By changing the materials it uses,
the construction industry can cut waste and emissions and reimagine how our buildings interact with nature, writes Alison Boleyn.

COVID-19 may have hitched some temporary tarps over the numbers but the International Energy Agency says buildings and the construction industry contribute nearly 39 per cent of the world’s carbon emissions. Manufacturing cement alone accounts for 7 per cent of them. Add sand and the environmental and geopolitical impacts are even more devastating; sand, despite appearances, is a finite resource. So the construction industry is rethinking the building materials it uses.

One of the most radical trends is a field still in its infancy: living building materials. These are bioengineered construction materials that can grow, self-heal, generate energy and even replicate themselves.

Scientists from the University of Colorado, funded by a branch of the United States Department of Defense, have developed a literally green product in “living concrete” – cubes, arches and shoebox-sized bricks made from photosynthetic bacteria and gelatine that start out a queasy olive before settling into a friendlier shade. There’s still work to do – the bacteria is sensitive to contamination and dies in dry conditions – but cut the “parent” in half and these can double themselves for three generations.
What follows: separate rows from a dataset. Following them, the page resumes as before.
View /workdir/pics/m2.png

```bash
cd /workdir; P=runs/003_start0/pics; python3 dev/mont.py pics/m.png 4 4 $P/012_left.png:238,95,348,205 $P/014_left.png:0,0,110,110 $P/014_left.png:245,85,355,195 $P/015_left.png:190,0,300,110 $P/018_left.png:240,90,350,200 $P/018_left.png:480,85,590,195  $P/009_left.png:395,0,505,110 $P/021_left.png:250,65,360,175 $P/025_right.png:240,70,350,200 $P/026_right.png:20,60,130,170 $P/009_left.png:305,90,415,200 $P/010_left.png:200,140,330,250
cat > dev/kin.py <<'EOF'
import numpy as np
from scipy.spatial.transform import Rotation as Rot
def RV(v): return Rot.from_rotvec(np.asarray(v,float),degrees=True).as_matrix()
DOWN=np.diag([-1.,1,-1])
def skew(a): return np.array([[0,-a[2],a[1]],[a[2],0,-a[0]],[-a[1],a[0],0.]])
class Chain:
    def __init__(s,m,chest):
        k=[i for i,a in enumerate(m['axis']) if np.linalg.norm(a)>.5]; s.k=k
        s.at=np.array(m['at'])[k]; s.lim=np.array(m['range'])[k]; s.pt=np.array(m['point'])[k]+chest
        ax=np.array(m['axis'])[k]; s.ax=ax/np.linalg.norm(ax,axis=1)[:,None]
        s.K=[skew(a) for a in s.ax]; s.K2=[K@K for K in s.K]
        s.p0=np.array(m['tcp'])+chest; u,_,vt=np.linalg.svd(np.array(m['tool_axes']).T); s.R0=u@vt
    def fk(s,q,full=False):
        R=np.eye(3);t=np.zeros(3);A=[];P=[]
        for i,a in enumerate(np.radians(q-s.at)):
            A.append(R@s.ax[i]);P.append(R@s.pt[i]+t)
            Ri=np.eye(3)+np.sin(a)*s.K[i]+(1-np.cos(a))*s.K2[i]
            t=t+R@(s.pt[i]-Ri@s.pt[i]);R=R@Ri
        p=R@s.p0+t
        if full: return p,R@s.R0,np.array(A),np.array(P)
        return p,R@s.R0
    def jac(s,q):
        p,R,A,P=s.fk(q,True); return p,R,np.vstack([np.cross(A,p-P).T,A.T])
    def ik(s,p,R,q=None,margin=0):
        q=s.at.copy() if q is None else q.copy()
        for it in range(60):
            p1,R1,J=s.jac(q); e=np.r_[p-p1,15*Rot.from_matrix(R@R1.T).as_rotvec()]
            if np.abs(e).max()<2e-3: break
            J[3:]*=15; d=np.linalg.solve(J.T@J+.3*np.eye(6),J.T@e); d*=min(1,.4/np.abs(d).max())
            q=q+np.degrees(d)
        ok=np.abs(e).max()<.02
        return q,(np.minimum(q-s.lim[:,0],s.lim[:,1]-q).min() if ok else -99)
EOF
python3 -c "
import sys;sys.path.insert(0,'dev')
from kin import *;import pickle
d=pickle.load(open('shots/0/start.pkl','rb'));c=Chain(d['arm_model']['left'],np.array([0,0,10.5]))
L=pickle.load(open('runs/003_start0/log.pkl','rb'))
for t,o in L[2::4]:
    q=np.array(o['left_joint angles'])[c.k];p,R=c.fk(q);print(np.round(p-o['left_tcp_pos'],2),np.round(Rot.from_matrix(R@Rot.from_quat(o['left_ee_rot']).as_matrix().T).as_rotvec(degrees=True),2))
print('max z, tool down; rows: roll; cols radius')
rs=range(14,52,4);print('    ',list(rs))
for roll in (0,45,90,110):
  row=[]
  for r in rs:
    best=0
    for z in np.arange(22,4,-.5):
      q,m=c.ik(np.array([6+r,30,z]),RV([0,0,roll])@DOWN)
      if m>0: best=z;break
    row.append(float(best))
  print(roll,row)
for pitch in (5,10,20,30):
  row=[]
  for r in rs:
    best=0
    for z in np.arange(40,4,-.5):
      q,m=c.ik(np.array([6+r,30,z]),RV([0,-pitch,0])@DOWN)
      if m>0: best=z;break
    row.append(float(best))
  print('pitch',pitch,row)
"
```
Mogu, an Italian design company that’s become a centre of experimentation in sustainable building materials, has developed exquisite commercial tiles, flooring and acoustic panels by mixing mycelium – the vegetal part of mushrooms – with agro-industrial waste then leaving it to grow. Mogu is also an industrial partner in what’s probably the world’s most ambitious plan for the humble ’shroom. The FUNGAR project, launched by the European Commission, connects computer scientists, biophysicists, architects and mycologists in the United Kingdom, Denmark and the Netherlands to collaborate on smart buildings with fungi within their framework. Forests are interlaced with natural mycelium networks that process and exchange information between plants and trees. Mushrooms, which can carry electrical signals and data, act as a sensor in the buildings, detecting changes in light, pollutants and temperature before exchanging that data with a computer.

The US company Biomason, which business information platform Crunchbase calculates has raised US$94.8 million in funding, grows biocement bricks using a wild, non-pathogenic strain of a natural bacteria rather than non-renewable materials. While traditional cement-making burns limestone in furnaces, Biomason’s process absorbs instead of emitting CO2 and Biolith blocks take three days to “grow” in contrast to cement’s customary month. Biomason’s founder and CEO, Ginger Krieg Dosier, plans to remove 25 per cent of concrete emissions by 2030. “We have no intention of slowing down.”